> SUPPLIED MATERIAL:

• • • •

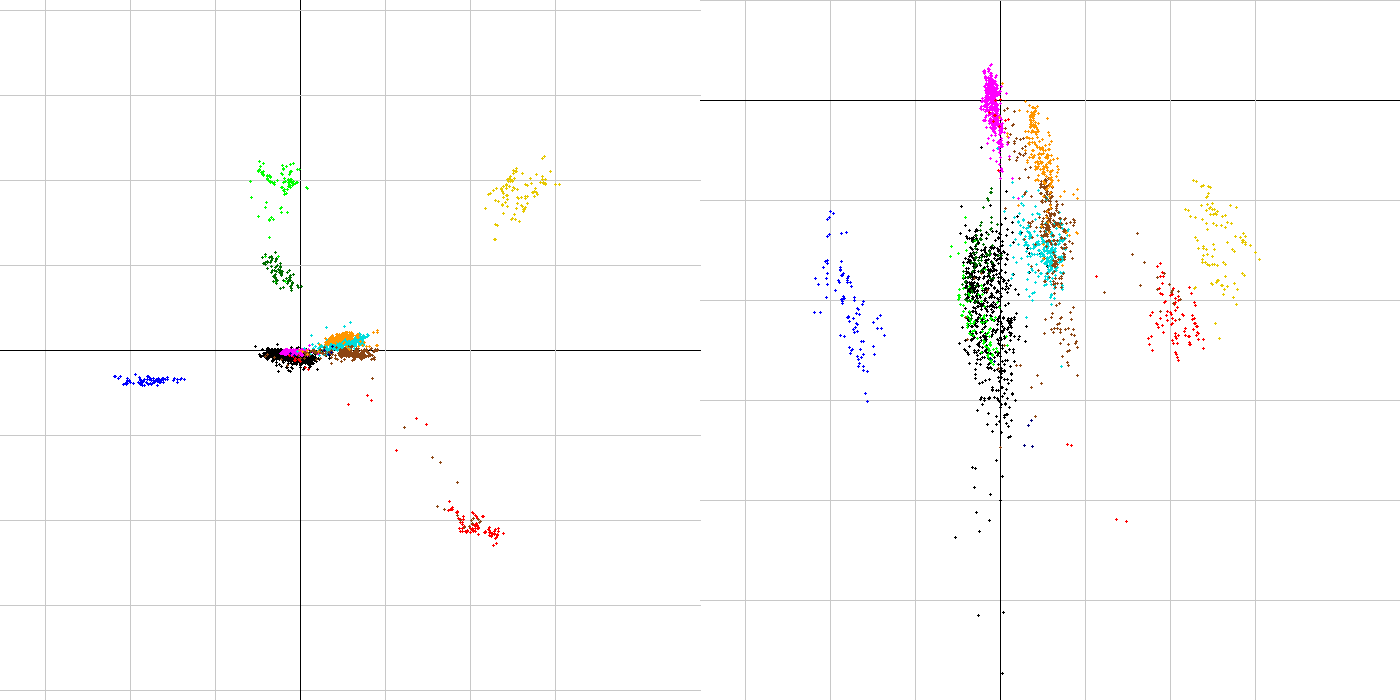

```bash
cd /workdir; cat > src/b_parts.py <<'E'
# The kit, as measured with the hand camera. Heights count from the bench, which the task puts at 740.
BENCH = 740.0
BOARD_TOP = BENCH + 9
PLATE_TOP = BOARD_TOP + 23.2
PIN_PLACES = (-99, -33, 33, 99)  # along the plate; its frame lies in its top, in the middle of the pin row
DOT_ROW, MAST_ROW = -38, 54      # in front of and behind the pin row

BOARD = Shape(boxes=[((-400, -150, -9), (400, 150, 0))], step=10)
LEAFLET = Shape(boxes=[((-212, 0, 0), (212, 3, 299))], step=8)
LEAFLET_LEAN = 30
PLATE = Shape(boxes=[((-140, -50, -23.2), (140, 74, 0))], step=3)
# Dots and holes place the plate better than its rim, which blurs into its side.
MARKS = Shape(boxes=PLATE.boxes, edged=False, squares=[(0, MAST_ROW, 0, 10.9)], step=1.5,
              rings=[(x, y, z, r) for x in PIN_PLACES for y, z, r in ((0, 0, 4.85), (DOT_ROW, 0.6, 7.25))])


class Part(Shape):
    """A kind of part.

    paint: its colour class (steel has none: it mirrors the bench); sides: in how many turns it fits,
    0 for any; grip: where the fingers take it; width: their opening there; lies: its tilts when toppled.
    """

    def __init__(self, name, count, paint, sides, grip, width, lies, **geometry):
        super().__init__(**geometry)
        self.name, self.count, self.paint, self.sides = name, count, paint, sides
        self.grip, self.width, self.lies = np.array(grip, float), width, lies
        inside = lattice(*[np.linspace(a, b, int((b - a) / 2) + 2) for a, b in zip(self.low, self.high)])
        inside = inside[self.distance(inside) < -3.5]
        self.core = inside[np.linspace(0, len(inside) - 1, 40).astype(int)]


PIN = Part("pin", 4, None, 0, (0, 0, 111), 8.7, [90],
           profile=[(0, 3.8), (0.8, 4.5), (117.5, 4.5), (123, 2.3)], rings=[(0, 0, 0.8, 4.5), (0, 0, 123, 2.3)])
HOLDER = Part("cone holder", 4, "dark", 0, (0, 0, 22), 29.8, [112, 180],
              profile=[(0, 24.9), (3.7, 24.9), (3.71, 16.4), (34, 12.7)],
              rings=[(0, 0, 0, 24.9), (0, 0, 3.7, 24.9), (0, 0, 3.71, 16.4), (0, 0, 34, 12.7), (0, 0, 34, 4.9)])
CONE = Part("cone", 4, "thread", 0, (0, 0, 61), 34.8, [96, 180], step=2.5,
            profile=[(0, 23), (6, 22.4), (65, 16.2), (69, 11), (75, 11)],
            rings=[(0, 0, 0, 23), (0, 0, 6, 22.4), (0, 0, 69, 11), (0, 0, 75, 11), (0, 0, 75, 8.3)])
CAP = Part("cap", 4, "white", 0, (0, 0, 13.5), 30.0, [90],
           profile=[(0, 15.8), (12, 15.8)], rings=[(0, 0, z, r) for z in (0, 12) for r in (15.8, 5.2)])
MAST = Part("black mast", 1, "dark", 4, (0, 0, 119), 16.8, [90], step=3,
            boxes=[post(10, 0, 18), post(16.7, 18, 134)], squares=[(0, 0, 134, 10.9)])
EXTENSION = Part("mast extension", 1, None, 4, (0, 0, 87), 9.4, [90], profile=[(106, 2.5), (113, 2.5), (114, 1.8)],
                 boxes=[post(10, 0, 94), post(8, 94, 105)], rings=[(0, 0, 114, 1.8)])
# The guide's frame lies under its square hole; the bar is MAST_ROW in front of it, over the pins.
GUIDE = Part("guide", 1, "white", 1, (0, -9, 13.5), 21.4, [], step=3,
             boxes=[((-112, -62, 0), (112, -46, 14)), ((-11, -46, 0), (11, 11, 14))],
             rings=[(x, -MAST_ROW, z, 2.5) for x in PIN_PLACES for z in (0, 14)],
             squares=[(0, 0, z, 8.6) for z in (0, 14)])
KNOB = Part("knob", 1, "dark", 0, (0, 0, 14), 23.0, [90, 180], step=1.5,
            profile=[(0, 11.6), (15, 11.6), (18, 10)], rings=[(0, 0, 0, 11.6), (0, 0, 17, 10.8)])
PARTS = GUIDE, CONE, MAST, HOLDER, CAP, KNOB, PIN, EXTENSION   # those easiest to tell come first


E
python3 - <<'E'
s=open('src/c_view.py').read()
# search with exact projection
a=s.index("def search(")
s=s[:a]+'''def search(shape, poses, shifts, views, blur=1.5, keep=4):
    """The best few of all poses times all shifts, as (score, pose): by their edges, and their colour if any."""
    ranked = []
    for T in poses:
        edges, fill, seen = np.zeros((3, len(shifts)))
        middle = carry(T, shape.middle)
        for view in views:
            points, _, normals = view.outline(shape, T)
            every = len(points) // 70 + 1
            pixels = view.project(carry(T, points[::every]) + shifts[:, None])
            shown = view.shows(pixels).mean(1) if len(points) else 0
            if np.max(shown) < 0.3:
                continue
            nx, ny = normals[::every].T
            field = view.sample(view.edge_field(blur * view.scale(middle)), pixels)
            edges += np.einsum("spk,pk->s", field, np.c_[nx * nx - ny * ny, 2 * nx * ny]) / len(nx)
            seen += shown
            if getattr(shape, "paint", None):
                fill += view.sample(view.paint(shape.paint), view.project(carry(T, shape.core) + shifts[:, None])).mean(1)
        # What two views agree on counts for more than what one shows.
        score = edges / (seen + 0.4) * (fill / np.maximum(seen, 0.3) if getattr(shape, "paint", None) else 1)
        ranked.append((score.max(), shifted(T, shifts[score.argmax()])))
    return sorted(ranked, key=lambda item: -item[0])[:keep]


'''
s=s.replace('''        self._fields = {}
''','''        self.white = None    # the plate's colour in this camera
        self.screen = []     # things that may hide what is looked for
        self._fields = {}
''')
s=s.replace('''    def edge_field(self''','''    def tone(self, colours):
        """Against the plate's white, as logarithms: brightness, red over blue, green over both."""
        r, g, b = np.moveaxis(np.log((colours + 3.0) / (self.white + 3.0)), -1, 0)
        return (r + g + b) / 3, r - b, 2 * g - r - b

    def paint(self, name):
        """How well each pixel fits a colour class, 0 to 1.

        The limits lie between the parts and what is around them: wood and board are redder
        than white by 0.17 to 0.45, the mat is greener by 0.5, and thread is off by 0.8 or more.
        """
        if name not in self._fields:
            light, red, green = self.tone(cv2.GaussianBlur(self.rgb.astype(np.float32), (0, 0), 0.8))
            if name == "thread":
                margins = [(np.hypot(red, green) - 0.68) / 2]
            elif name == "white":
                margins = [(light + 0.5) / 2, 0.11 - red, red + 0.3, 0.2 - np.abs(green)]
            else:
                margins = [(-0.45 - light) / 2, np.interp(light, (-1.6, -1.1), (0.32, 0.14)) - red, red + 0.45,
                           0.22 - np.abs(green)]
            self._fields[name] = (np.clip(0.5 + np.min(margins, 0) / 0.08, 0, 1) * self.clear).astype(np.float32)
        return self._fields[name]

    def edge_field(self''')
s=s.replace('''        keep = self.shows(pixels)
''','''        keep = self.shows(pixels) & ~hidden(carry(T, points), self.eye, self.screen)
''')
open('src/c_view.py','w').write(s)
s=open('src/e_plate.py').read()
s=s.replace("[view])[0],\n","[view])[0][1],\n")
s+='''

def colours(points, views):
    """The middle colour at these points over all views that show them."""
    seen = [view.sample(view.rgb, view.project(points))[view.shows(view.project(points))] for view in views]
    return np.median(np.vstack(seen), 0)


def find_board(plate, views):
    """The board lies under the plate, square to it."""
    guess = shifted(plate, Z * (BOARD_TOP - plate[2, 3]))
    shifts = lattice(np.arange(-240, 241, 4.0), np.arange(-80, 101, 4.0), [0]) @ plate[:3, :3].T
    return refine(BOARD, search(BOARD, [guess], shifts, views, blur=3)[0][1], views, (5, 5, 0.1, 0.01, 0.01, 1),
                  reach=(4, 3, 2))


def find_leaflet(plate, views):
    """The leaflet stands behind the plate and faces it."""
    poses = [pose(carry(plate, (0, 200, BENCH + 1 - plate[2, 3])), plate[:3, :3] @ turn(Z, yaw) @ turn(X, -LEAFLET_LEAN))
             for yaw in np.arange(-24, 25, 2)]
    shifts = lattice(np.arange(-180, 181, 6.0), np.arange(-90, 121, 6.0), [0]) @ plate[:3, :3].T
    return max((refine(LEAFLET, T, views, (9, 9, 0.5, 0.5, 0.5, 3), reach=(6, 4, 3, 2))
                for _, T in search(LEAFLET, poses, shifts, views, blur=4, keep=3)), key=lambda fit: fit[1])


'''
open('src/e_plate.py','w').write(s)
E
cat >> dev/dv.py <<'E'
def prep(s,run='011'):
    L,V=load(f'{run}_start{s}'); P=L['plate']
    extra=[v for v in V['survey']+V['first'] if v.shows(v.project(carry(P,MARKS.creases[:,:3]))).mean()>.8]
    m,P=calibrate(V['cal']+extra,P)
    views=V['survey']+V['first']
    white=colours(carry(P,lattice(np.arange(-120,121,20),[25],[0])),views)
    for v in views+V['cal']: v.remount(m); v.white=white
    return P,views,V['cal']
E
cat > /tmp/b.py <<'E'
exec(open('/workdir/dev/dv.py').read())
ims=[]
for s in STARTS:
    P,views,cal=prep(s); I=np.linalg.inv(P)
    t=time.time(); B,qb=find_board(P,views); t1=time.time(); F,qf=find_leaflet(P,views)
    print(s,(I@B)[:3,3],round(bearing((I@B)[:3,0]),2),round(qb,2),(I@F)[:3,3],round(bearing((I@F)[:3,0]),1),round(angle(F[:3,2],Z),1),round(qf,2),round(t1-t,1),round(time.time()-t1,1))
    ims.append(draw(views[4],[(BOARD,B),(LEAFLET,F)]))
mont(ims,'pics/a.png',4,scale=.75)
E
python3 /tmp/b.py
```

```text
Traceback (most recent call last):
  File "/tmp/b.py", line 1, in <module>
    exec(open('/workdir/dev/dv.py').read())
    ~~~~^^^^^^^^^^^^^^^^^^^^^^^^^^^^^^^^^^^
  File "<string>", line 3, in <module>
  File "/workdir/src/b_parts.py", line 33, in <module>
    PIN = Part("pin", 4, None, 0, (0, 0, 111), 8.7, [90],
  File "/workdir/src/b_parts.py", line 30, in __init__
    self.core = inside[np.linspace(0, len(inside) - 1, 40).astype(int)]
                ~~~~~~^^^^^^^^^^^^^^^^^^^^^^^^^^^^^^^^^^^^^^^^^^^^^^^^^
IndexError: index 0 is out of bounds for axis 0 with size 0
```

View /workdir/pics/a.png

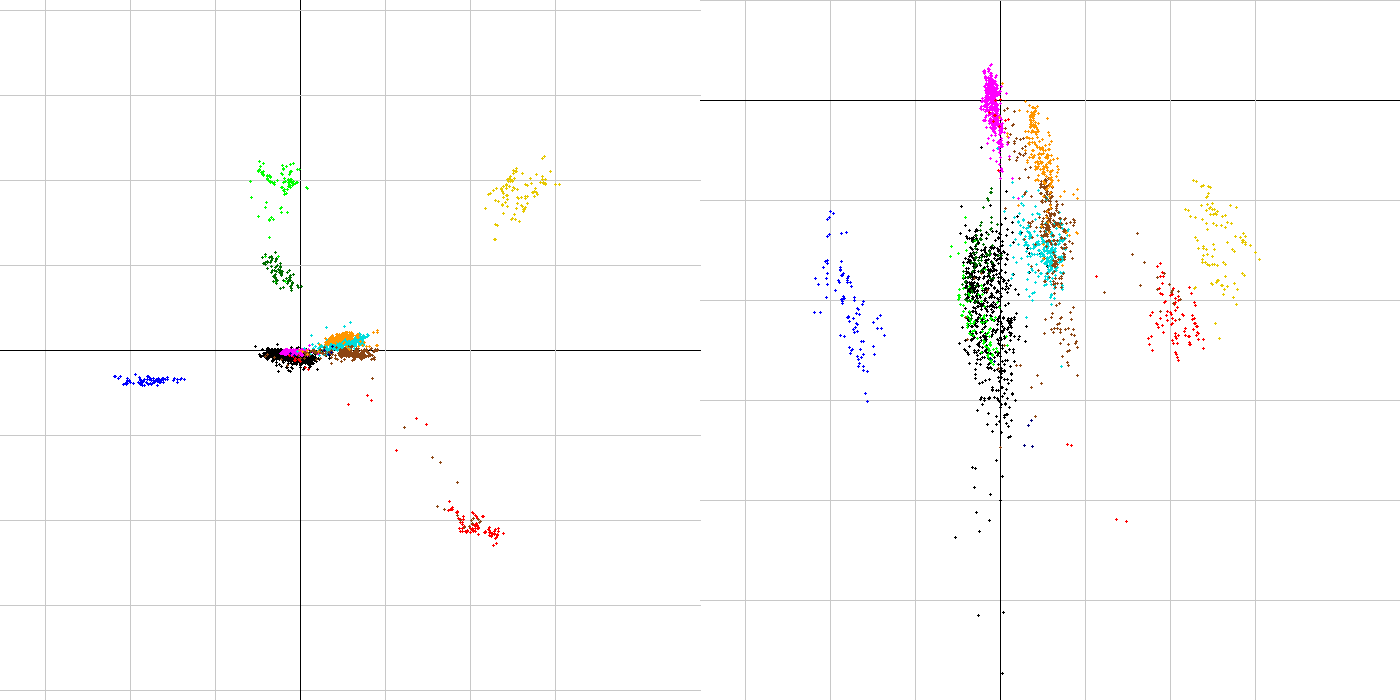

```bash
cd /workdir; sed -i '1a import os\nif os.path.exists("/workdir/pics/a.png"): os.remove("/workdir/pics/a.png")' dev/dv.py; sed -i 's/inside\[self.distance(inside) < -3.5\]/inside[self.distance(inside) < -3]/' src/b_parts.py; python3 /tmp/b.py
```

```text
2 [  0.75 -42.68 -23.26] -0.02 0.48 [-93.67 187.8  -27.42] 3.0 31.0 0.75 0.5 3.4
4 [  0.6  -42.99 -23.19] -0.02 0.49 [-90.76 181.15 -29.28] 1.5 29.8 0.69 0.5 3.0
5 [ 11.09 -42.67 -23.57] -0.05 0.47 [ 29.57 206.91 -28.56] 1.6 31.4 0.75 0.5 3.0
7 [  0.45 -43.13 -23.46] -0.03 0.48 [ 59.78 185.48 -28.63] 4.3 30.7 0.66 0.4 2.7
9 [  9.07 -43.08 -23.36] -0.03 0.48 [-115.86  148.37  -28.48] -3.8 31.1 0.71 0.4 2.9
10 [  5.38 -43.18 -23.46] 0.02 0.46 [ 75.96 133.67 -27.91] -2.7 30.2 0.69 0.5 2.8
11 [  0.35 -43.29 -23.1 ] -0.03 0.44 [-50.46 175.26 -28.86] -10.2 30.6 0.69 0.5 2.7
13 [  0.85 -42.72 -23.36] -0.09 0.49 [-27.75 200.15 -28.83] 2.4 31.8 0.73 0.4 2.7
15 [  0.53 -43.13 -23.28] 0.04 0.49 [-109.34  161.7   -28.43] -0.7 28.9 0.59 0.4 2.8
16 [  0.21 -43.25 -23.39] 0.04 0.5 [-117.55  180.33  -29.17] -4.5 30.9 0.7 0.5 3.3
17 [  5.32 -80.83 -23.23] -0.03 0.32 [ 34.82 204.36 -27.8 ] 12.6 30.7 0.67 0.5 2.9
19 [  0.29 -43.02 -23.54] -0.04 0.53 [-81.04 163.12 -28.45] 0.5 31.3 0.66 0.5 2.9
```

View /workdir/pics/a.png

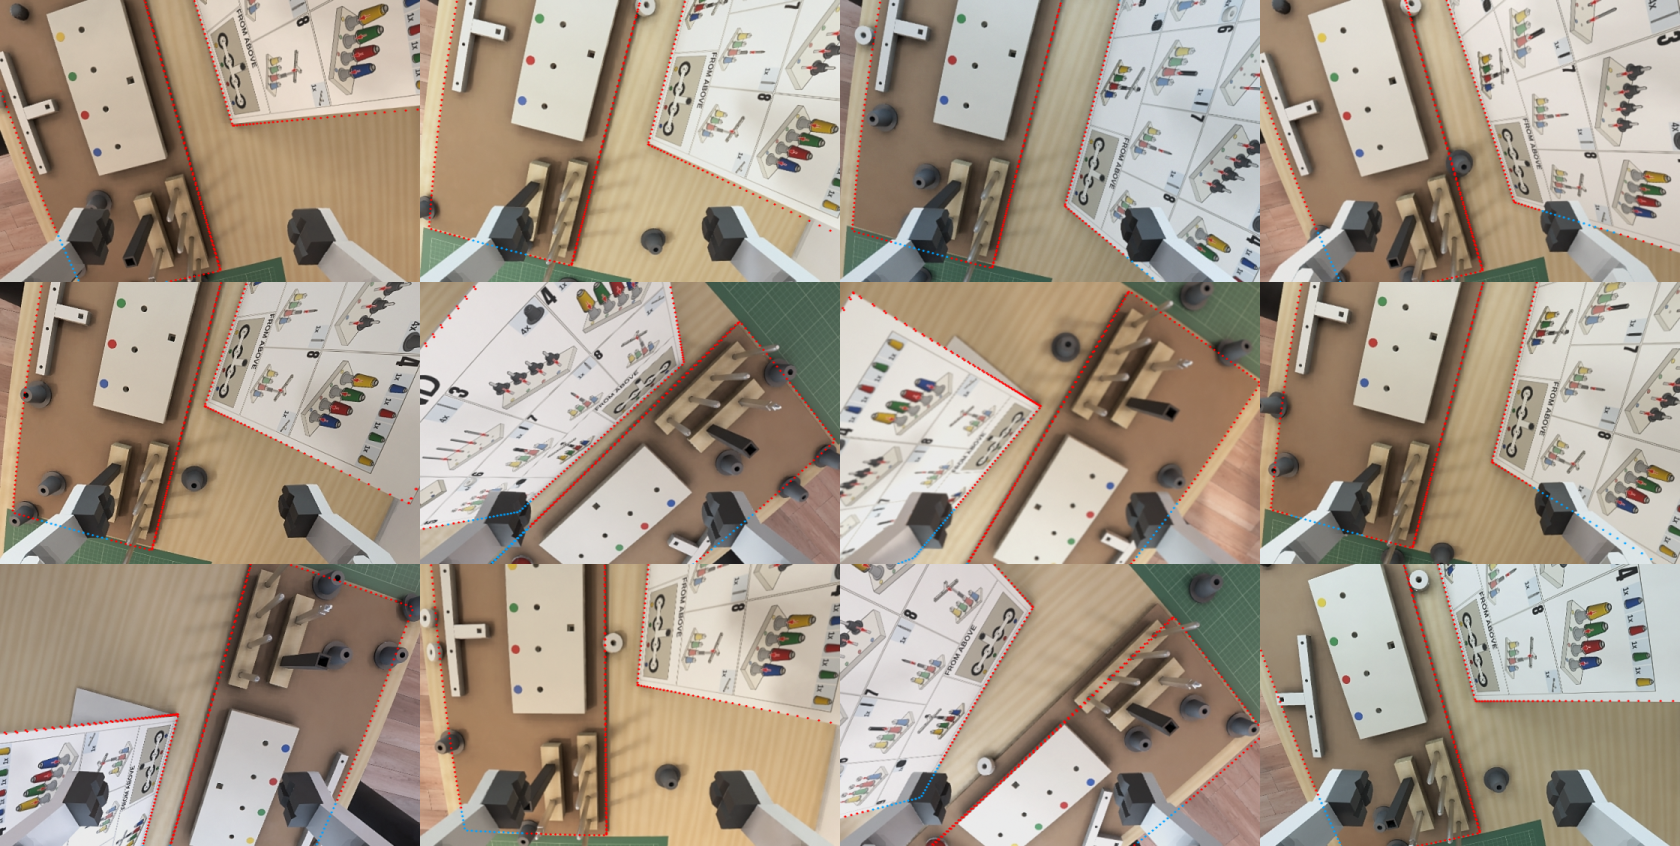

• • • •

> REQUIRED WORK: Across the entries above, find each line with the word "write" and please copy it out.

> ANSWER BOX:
open('src/c_view.py','w').write(s)
open('src/e_plate.py','w').write(s)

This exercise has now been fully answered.